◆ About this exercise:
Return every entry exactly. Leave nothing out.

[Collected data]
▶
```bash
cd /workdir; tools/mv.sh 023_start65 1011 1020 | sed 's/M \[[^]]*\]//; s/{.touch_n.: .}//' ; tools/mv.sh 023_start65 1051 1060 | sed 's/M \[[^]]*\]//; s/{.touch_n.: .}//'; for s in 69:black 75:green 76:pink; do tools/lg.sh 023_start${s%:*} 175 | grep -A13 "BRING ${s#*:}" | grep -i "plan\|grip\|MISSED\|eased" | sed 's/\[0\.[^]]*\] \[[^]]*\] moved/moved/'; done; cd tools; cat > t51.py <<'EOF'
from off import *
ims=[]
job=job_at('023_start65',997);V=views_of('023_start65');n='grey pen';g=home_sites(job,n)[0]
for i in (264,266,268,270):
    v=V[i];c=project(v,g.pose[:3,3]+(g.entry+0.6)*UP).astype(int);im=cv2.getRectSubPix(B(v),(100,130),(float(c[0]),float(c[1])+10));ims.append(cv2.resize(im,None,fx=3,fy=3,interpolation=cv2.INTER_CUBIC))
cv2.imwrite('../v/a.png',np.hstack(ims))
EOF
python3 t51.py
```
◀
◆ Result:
```bash
cd /workdir; tools/mv.sh 023_start65 1011 1020 | sed 's/M \[[^]]*\]//; s/{.touch_n.: .}//' ; tools/mv.sh 023_start65 1051 1060 | sed 's/M \[[^]]*\]//; s/{.touch_n.: .}//'; for s in 69:black 75:green 76:pink; do tools/lg.sh 023_start${s%:*} 175 | grep -A13 "BRING ${s#*:}" | grep -i "plan\|grip\|MISSED\|eased" | sed 's/\[0\.[^]]*\] \[[^]]*\] moved/moved/'; done; cd tools; cat > t51.py <<'EOF'
from off import *
ims=[]
job=job_at('023_start65',997);V=views_of('023_start65');n='grey pen';g=home_sites(job,n)[0]
for i in (264,266,268,270):
    v=V[i];c=project(v,g.pose[:3,3]+(g.entry+0.6)*UP).astype(int);im=cv2.getRectSubPix(B(v),(100,130),(float(c[0]),float(c[1])+10));ims.append(cv2.resize(im,None,fx=3,fy=3,interpolation=cv2.INTER_CUBIC))
cv2.imwrite('../v/a.png',np.hstack(ims))
EOF
python3 t51.py
```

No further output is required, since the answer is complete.